For example, GPT 4.1:
Window size - 1,047,576
Max Output Tokens - 32,768
So, in reality, this is a multifaceted problem that involves architecture, datasets, compute power, and business practices.
LLMs are pattern prediction systems; they take the input and try to determine the most likely continuation of the patterns present. This works really well for short contexts because shorter contexts allow for more distinct variance in token probabilities. The longer the context, the less variance there is between tokens, leading to contextual drift or context loss in extremely long contexts.
There are various efforts to mitigate this, but it remains a significant issue. The problem stems from how LLM attention mechanisms work and the type of data they're trained on. Attention compares every token to every other token using dot products of the K, V, and Q values. While this lets the AI understand the relative importance of tokens, it becomes murkier with longer contexts.
Regarding datasets, they do play a role in the model's capabilities. Long contexts require a large amount of memory, making training quite intensive. Companies like Meta and OpenAI have the hardware to develop longer context models, but it’s still expensive. Unfortunately, these AIs can't extrapolate beyond the material they were trained on. If you train a model with 100-token samples, it can't extrapolate to 200 tokens.
Some solutions, like sliding context windows and streaming, try to address this. However, my understanding is that they only shift the reference starting point of the context, not increase the number of tokens the model can handle.
As for the actual content of the datasets, you're right; many free, open-source projects could provide lengthy data for training. However, this also ties into the processing power requirements for an LLM. The longer the context, the more compute time and power required. Many datasets were pre-trimmed or segmented to have a uniform max length. Smaller operations often don't have the capital to buy, rent, or power enough hardware for extremely long contexts. Training new architectures from scratch is costly, so reducing the max context length is a simple cost-cutting solution.
This leads to another issue. Since LLMs are pattern prediction systems, if they're mostly trained on short snippets, they'll produce more diverse short output probabilities, making them more prone to selecting short outputs. More choices in outputs means there is a greater likelyhood of one of them matching the pattern the LLM is working with.
Compute power is another widespread issue. In personal implementations, slower models with good results can be acceptable. However, for processing inputs for hundreds of users at a time, it's a different story.

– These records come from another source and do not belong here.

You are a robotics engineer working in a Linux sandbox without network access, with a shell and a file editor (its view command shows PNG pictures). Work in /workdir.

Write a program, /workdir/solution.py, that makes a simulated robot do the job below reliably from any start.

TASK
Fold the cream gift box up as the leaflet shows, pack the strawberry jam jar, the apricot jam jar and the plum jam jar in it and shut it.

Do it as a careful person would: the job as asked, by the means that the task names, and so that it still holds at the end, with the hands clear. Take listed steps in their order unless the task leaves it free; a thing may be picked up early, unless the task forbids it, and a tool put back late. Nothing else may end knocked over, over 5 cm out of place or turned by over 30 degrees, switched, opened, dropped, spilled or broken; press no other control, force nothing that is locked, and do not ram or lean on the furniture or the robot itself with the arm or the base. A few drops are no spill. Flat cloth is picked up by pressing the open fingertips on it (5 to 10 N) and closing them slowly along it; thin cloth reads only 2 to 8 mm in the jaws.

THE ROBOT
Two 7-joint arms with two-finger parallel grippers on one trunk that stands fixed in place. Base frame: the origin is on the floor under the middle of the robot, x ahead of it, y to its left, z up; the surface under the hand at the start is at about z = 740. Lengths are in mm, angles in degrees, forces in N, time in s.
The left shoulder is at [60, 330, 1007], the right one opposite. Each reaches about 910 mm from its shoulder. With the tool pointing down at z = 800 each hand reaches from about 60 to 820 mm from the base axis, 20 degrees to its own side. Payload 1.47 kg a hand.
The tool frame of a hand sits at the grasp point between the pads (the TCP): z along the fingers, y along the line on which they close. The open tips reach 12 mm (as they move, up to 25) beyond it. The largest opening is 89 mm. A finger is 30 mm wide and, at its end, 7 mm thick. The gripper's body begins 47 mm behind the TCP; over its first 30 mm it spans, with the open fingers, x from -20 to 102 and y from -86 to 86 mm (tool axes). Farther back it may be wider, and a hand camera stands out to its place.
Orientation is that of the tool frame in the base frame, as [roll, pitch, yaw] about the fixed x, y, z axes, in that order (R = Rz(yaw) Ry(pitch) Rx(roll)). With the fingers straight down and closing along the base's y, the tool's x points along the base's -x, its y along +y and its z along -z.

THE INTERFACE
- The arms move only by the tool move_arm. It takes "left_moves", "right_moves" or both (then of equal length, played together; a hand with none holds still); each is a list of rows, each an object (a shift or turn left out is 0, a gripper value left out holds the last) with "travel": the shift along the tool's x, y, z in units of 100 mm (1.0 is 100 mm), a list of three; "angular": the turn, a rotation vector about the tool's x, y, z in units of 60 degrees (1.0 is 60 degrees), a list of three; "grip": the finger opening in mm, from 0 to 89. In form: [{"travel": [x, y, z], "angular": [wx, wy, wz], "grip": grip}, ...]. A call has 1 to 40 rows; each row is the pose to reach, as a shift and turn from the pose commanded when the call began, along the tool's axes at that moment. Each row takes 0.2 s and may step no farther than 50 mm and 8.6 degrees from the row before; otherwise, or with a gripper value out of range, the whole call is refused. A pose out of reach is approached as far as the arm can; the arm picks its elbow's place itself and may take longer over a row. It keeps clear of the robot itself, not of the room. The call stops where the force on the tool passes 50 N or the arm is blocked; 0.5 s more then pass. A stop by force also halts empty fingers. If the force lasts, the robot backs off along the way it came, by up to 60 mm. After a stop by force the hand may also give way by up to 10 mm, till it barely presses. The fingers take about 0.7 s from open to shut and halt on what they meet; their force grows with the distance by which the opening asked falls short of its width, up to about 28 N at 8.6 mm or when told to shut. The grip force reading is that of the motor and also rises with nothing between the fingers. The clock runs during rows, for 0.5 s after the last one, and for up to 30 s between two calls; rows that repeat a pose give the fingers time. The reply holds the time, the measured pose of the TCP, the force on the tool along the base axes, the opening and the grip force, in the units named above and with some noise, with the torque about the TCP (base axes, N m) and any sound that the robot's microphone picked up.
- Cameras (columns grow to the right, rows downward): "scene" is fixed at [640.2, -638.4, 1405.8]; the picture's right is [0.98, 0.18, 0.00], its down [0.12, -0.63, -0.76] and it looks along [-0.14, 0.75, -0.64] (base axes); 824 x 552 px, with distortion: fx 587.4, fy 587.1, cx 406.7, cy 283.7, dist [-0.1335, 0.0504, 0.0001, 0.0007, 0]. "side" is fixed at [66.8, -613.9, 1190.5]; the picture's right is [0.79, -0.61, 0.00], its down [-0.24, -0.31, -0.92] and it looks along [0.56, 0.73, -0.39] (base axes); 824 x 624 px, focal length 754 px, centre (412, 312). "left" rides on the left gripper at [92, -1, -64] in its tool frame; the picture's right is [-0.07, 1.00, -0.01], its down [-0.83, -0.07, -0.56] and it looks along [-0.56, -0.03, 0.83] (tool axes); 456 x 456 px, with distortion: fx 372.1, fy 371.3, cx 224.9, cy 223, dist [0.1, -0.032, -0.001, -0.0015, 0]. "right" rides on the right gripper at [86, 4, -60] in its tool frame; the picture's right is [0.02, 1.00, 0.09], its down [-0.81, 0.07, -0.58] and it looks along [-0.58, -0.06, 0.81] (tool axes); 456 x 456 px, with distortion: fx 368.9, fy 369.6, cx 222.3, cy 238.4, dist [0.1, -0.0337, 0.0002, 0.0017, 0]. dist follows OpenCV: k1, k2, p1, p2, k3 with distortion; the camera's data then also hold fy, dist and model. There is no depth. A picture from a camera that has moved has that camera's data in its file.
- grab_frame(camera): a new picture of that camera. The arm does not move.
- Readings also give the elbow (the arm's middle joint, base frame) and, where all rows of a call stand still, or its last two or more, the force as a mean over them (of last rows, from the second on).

This ties closely with business practices. Longer user sessions on GPUs or clusters mean fewer customers served, equating to less revenue. By having a cutoff, businesses can serve more customers in a shorter time, leading to higher revenue.
If you've ever been stuck behind someone at a fast-food restaurant placing a large order, you've experienced this firsthand. Longer wait times for simple orders lead to less satisfied customers and a decline in clientele.
On top of all this, the method by which you run the LLM matters. For instance, IIRC, Ollama is set by default to handle 2k or 4k tokens. You need to configure it to work with larger contexts to use extended context models. Oobabooga's textgen webui offers multiple controls for this: you can set the max context size at load time, adjust the max context size passed to the LLM, and control the max output tokens. Each frontend has their own options, but I'm mostly familiar with Ooba and directly running llama.cpp.
But, and this is a big but, the model won't always produce the max output number for various reasons. One reason is the presence of the end-of-sentence token, which usually triggers the LLM to stop writing. Some UIs allow you to ban this token, making the model generate longer outputs.
It really boils down to a quote from the office: "Why waste time say lot word when few word do trick?"